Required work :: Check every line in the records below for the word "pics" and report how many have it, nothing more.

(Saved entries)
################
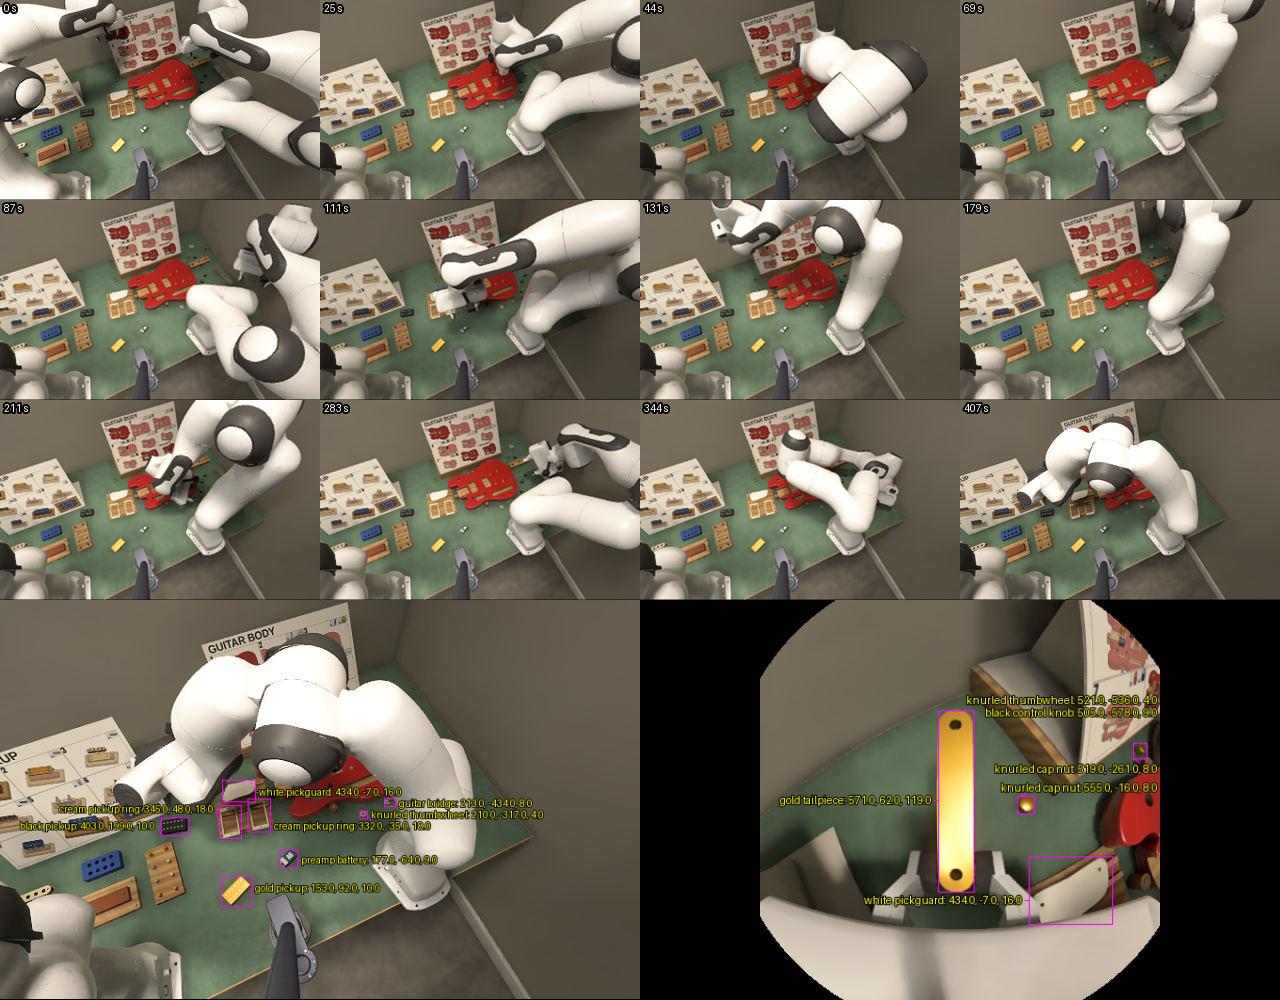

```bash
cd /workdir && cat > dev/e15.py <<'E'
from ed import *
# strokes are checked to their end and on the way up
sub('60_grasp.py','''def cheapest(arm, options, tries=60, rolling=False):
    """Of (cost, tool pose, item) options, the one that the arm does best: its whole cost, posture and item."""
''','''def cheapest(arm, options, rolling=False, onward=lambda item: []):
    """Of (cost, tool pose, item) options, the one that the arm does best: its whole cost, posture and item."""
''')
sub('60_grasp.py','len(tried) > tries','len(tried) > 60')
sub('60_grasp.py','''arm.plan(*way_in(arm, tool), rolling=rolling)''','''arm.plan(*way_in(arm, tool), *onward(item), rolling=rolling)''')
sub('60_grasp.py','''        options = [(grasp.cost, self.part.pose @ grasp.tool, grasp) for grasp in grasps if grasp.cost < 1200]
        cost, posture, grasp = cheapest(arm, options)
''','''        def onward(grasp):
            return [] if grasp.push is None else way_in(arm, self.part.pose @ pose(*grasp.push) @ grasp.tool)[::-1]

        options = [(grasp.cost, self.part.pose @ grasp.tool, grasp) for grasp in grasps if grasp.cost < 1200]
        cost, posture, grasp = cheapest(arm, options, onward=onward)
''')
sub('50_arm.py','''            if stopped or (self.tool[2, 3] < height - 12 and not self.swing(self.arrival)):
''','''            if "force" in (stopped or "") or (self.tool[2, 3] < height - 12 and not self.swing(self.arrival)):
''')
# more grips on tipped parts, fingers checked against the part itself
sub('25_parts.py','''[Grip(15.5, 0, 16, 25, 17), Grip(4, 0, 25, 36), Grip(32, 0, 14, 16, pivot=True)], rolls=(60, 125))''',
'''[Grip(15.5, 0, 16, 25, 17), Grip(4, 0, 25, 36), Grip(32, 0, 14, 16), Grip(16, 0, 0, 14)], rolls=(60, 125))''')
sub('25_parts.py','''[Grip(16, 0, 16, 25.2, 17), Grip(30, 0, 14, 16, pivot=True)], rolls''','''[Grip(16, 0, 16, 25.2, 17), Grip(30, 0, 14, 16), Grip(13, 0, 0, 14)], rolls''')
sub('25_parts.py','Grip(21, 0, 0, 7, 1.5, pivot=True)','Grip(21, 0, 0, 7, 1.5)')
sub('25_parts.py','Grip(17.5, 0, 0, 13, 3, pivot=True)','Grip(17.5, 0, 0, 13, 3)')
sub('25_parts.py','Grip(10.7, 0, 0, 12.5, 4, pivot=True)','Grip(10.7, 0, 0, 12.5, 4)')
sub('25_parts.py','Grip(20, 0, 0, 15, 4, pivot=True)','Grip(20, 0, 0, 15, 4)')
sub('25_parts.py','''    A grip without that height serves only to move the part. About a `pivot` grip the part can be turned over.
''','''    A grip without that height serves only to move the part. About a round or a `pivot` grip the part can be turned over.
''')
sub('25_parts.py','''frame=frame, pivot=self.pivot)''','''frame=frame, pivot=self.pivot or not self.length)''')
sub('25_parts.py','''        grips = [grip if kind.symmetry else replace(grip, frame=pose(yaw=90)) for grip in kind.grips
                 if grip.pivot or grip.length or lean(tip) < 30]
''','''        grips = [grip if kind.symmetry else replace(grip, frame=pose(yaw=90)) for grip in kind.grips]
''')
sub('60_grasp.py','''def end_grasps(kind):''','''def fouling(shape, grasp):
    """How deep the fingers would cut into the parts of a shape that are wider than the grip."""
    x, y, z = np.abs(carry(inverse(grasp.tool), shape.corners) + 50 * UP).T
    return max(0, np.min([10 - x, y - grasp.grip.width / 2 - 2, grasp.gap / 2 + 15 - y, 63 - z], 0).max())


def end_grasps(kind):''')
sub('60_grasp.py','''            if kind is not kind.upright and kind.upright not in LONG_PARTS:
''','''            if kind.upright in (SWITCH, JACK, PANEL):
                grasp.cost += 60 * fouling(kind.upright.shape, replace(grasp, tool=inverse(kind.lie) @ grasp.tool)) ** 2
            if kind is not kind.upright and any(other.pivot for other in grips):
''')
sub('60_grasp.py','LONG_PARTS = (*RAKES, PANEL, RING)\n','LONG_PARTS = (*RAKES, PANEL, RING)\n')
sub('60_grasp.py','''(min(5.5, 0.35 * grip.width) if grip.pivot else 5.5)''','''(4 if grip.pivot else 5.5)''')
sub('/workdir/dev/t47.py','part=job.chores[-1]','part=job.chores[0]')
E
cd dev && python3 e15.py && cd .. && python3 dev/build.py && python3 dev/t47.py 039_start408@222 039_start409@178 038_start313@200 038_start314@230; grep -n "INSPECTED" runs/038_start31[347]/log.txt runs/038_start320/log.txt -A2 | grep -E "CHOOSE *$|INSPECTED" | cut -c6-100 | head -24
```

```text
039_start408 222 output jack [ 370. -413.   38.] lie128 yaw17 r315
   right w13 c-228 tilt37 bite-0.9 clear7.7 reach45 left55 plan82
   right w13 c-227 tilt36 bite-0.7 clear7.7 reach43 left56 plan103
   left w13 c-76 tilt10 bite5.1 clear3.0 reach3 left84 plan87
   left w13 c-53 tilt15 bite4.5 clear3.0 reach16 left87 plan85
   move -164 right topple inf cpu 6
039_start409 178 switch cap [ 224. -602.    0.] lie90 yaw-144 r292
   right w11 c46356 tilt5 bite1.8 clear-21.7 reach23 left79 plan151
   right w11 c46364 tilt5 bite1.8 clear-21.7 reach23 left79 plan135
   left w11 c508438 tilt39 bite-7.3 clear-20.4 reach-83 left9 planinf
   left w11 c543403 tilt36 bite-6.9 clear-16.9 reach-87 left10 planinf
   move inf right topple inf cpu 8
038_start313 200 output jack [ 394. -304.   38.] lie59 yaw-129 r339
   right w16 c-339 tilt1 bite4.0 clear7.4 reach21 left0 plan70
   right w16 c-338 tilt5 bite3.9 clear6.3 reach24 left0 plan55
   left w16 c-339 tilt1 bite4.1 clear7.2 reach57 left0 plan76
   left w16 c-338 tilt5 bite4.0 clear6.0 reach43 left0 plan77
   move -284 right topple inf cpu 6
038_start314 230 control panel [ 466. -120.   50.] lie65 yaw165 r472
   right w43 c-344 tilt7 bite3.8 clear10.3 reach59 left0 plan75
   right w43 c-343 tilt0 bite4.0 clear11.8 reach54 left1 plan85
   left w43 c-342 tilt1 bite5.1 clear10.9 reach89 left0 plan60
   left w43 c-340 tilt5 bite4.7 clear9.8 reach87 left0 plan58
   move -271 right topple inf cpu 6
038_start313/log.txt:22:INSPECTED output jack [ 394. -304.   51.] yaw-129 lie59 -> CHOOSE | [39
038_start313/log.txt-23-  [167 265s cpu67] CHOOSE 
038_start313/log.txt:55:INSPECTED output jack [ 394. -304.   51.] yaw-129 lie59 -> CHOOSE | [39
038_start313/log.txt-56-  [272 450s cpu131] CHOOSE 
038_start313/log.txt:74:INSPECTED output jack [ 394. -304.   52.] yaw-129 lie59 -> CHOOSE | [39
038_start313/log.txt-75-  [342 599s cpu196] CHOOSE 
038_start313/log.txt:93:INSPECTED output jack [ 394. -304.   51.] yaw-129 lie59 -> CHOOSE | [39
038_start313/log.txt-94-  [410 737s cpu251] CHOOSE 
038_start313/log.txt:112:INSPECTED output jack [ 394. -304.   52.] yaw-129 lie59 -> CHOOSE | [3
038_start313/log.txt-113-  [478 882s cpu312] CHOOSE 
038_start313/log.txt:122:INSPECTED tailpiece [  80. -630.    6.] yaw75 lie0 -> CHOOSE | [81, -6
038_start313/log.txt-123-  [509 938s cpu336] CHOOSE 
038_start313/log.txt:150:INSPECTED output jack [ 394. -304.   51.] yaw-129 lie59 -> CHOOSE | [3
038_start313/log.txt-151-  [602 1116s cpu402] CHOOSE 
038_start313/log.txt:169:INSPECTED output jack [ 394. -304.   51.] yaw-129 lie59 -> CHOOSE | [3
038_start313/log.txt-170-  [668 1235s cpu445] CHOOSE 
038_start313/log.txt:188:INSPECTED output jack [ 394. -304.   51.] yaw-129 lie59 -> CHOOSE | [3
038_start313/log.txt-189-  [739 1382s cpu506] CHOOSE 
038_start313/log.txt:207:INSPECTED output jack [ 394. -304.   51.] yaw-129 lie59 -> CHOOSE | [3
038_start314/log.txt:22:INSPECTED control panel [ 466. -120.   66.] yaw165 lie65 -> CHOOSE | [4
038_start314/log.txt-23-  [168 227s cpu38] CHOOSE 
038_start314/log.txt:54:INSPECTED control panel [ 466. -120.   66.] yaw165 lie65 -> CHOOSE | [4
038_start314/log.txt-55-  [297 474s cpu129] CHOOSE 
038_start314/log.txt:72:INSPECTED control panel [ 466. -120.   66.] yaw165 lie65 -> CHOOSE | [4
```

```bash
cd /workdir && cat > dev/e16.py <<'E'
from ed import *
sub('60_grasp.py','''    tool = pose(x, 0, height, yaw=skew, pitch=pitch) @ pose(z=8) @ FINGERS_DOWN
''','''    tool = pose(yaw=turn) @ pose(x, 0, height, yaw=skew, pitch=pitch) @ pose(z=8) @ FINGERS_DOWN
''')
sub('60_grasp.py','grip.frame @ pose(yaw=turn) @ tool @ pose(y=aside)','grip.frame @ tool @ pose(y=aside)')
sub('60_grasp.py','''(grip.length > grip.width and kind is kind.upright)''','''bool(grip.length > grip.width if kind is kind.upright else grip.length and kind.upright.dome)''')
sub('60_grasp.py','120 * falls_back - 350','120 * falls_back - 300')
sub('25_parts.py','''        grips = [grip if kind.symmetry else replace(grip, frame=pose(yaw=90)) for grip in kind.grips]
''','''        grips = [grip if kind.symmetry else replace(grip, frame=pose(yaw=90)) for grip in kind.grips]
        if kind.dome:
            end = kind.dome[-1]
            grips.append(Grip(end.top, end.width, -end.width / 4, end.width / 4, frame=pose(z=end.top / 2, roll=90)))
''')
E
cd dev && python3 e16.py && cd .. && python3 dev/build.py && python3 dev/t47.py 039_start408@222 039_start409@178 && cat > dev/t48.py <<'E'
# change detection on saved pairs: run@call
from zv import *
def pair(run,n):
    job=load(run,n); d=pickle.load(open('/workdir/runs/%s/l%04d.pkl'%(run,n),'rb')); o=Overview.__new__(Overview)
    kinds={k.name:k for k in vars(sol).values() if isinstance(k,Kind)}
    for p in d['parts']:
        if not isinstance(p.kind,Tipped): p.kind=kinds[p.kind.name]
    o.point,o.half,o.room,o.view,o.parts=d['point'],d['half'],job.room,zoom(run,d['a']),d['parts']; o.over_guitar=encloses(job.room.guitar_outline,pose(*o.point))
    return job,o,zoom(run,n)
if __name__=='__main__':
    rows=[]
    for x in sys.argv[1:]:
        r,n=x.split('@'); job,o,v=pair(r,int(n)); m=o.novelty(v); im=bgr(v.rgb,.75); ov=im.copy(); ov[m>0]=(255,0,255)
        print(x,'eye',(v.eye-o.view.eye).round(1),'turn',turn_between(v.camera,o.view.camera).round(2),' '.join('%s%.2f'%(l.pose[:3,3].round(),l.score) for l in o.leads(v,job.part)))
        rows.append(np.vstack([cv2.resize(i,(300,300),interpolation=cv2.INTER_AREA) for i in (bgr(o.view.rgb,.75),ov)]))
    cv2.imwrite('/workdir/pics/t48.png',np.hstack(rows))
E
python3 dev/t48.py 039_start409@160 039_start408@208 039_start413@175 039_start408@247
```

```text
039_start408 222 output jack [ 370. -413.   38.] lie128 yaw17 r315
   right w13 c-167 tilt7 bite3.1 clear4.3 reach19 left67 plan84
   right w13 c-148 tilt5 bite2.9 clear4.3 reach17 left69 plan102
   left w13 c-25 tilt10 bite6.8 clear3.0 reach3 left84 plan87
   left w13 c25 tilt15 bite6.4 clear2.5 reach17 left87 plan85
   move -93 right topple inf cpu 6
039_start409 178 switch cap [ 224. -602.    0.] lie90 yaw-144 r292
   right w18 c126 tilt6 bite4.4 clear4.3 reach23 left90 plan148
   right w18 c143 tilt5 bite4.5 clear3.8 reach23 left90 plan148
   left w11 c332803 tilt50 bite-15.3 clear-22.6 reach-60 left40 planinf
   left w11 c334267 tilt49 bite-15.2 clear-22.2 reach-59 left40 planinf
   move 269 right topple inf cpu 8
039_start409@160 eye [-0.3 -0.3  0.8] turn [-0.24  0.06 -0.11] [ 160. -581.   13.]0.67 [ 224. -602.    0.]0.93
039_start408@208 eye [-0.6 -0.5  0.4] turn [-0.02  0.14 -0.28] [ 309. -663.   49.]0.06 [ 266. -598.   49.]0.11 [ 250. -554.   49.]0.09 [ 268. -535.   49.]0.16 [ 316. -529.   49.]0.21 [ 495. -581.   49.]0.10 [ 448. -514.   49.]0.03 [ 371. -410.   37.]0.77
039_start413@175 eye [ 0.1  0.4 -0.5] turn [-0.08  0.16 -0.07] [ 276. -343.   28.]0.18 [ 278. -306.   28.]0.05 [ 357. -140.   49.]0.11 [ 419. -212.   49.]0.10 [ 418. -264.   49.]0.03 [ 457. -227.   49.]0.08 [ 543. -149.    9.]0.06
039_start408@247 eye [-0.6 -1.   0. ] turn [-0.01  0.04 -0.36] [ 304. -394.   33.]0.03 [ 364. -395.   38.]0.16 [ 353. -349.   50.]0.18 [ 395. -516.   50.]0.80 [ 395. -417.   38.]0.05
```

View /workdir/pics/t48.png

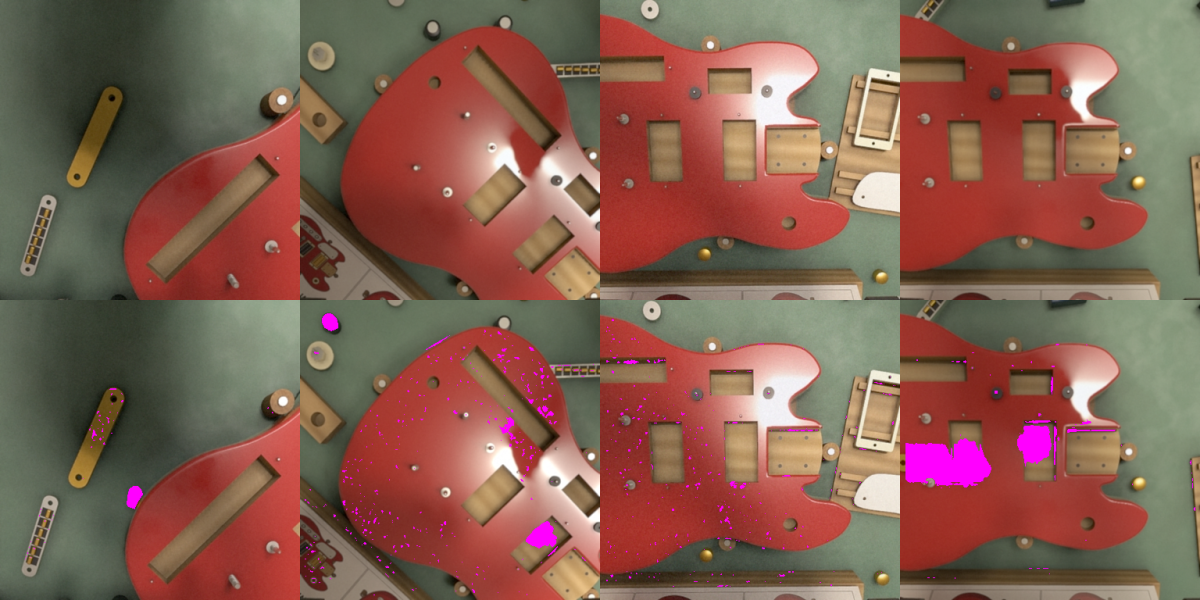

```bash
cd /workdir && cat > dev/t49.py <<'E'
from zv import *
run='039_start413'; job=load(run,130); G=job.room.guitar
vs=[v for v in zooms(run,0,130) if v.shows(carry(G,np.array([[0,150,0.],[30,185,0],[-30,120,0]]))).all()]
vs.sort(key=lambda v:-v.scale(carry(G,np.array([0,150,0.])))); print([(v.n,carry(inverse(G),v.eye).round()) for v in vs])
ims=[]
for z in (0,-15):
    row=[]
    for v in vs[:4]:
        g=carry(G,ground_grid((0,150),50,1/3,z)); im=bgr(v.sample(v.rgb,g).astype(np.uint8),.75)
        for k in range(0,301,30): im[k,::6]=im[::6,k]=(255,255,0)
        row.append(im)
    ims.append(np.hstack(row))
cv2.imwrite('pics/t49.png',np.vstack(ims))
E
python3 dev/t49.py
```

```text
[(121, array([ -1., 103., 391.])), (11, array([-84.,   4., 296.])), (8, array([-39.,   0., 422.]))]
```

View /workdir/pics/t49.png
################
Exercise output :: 4